DOI: 10.1002/smj.70105 ISSN: 0143-2095

Unwind the clock? Temporal distance and user interactions on a digital platform

Wesley W. Koo, Miaomiao Zhang, Prithwiraj Choudhury

Abstract

Research Summary

Digital platforms provide arenas for global knowledge diffusion, but their underlying architecture often relies on synchronous exchange, inadvertently siloing users into distinct “time pockets” based on time zones. Using proprietary data from StackOverflow, we implement a regression discontinuity design to causally estimate that a 1‐h increase (decrease) in the temporal distance between two regions leads to a 13.6% decrease (9.5% increase) in views and a 20.9% decrease (21.0% increase) in votes between those regions. These temporal frictions disproportionately penalize interactions in niche knowledge communities (e.g., sudo, slack‐api) over those in popular ones (e.g., Python, JavaScript).

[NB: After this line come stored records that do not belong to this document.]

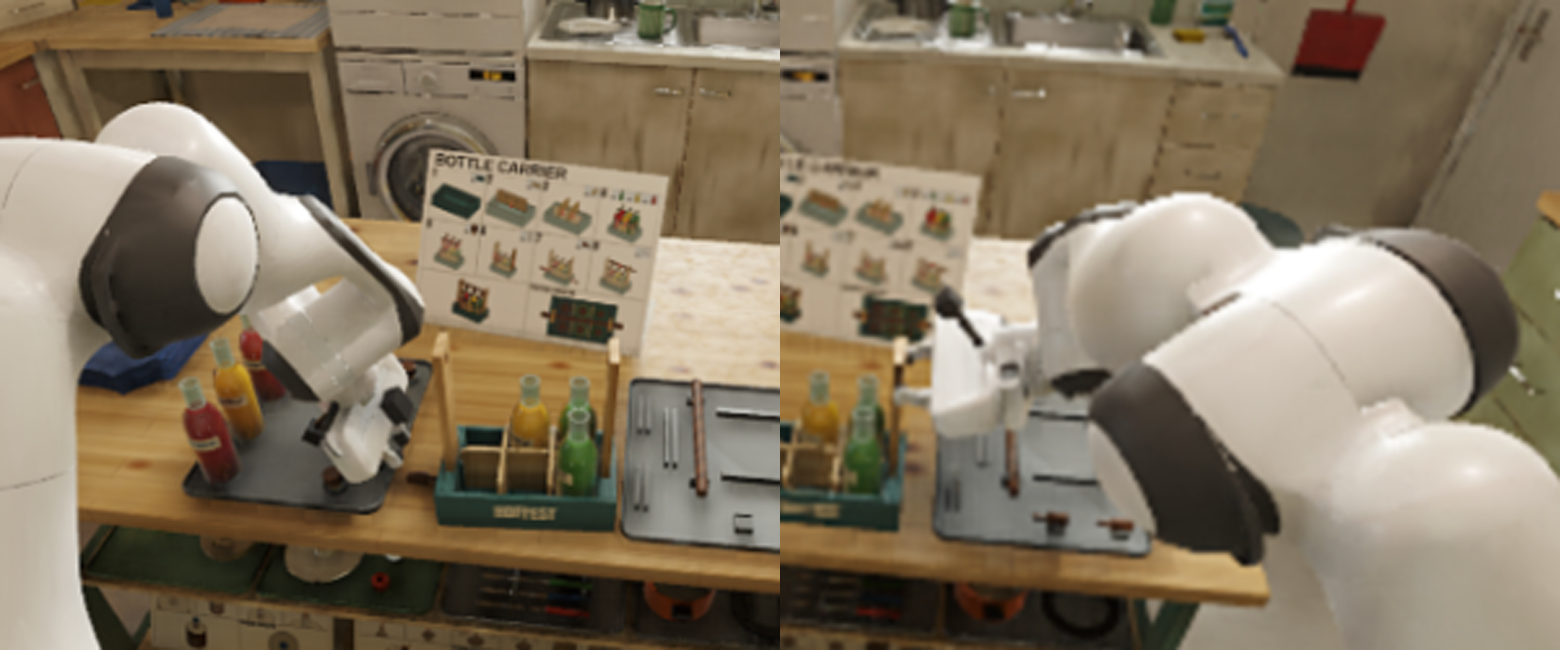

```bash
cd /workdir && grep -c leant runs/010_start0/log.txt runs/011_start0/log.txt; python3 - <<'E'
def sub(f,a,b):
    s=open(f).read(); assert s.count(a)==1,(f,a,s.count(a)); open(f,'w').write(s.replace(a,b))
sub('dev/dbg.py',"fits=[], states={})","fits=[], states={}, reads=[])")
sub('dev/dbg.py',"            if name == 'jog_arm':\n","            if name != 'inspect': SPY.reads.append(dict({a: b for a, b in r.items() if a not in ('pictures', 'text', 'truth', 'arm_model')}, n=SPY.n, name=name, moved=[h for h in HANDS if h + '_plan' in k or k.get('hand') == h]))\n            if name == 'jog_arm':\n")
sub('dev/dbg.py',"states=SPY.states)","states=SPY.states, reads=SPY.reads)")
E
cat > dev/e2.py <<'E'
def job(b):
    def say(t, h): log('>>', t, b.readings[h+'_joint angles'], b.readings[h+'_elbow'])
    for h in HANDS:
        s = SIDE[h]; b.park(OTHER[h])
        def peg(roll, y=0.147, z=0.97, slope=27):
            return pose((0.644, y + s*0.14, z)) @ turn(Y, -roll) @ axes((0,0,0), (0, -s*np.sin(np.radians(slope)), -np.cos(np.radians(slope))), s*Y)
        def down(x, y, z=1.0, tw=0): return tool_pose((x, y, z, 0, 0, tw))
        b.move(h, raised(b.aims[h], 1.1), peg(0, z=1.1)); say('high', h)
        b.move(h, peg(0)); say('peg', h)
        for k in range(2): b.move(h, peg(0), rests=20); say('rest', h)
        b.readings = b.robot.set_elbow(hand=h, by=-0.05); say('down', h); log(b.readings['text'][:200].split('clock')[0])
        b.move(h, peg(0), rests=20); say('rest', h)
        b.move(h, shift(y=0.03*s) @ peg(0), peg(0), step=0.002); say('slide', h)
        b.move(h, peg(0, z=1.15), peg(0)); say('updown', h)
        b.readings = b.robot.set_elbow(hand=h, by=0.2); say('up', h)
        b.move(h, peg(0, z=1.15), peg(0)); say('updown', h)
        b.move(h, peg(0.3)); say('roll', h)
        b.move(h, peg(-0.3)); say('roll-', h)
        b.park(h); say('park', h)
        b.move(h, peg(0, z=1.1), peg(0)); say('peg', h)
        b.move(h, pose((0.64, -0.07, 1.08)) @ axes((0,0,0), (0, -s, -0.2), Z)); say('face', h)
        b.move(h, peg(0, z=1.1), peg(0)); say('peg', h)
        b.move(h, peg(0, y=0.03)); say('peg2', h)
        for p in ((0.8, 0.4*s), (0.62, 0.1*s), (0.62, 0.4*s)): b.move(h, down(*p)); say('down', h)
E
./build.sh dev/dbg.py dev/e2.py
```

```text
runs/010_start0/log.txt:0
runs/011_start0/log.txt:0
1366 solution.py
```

Importantly, we show that a platform can mitigate temporal barriers by shuffling content representation. This paper contributes to our understanding of platform strategy, temporal distance, and global knowledge diffusion.

Managerial Summary

While digital platforms deliver global connectivity, time zone differences create invisible barriers that stifle user interactions and knowledge exchange. Our research shows that temporal distance between regions on StackOverflow, a global knowledge community for computer programming, significantly reduces cross‐region views and votes. These temporal silos disproportionately harm niche communities, where valuable content is less likely to be shared among users who are not online simultaneously. Popular communities, however, remain largely unaffected. For platform designers, relying solely on chronological feeds inadvertently fragments their global user base. To unlock cross‐border exchange and support specialized communities, managers could adjust algorithms to “shuffle” content representation based on dynamic triggers rather than just the posting time. Doing so bridges temporal gaps and connects out‐of‐sync users.